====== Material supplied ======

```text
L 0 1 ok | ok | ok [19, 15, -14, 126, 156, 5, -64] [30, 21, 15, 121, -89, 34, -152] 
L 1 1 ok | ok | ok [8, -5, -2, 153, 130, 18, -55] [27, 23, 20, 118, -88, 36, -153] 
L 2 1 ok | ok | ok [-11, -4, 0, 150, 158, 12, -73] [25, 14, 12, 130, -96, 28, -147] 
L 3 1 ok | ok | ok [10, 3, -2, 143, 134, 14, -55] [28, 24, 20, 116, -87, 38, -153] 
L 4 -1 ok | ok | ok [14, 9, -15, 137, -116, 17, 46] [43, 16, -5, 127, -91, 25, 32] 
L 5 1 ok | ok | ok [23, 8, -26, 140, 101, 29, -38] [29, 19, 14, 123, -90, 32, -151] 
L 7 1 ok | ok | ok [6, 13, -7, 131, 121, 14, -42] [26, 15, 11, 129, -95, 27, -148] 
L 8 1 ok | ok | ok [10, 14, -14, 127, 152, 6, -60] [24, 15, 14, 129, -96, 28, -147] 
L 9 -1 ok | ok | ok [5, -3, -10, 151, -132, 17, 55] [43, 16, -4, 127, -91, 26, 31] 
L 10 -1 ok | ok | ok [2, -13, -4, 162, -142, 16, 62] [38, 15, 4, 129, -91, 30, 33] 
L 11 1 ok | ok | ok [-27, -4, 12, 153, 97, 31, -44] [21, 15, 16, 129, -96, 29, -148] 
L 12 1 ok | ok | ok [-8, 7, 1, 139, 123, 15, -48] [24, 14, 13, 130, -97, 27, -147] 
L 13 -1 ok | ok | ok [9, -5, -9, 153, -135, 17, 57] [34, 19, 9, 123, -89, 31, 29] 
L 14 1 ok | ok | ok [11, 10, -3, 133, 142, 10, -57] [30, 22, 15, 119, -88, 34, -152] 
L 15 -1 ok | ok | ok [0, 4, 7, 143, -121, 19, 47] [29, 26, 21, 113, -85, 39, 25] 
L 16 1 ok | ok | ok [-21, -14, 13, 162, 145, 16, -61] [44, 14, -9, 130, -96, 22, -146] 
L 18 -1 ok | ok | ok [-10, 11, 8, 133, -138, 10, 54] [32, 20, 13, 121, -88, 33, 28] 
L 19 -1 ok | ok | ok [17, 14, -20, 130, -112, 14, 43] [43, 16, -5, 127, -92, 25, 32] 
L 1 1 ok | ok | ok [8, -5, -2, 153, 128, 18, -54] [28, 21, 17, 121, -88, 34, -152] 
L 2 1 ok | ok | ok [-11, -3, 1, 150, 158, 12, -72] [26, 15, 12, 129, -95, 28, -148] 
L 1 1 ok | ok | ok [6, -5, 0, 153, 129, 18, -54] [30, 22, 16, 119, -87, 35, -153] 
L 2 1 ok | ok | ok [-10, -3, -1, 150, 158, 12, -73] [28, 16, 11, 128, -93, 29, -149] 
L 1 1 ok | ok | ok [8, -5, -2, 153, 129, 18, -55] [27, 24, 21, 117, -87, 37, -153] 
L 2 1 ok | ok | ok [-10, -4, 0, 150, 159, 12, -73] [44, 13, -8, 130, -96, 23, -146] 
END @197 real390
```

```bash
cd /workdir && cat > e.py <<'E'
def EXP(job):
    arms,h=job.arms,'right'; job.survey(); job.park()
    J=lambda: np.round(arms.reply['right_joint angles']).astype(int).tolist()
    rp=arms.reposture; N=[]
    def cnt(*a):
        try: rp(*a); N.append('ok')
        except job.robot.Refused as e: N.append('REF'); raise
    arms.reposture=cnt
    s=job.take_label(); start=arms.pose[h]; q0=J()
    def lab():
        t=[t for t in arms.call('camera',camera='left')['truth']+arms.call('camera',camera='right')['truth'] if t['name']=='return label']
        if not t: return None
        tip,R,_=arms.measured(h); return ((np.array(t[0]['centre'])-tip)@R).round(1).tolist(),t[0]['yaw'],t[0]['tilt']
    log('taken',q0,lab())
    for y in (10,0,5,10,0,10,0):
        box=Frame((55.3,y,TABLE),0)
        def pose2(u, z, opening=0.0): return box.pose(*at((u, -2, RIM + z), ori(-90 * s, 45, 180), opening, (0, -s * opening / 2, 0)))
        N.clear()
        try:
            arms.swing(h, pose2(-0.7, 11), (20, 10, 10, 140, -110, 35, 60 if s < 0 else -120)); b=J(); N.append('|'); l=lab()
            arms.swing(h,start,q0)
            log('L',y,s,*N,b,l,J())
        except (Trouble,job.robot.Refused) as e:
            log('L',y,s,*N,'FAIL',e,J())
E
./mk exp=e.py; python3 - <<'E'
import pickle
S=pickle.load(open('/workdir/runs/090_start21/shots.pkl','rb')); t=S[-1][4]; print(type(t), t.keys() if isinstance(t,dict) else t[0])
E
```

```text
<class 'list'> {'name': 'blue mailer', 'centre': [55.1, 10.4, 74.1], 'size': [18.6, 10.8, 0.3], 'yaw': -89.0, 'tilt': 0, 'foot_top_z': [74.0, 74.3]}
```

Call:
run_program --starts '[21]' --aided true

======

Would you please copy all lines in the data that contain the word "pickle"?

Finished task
import pickle
S=pickle.load(open('/workdir/runs/090_start21/shots.pkl','rb')); t=S[-1][4]; print(type(t), t.keys() if isinstance(t,dict) else t[0])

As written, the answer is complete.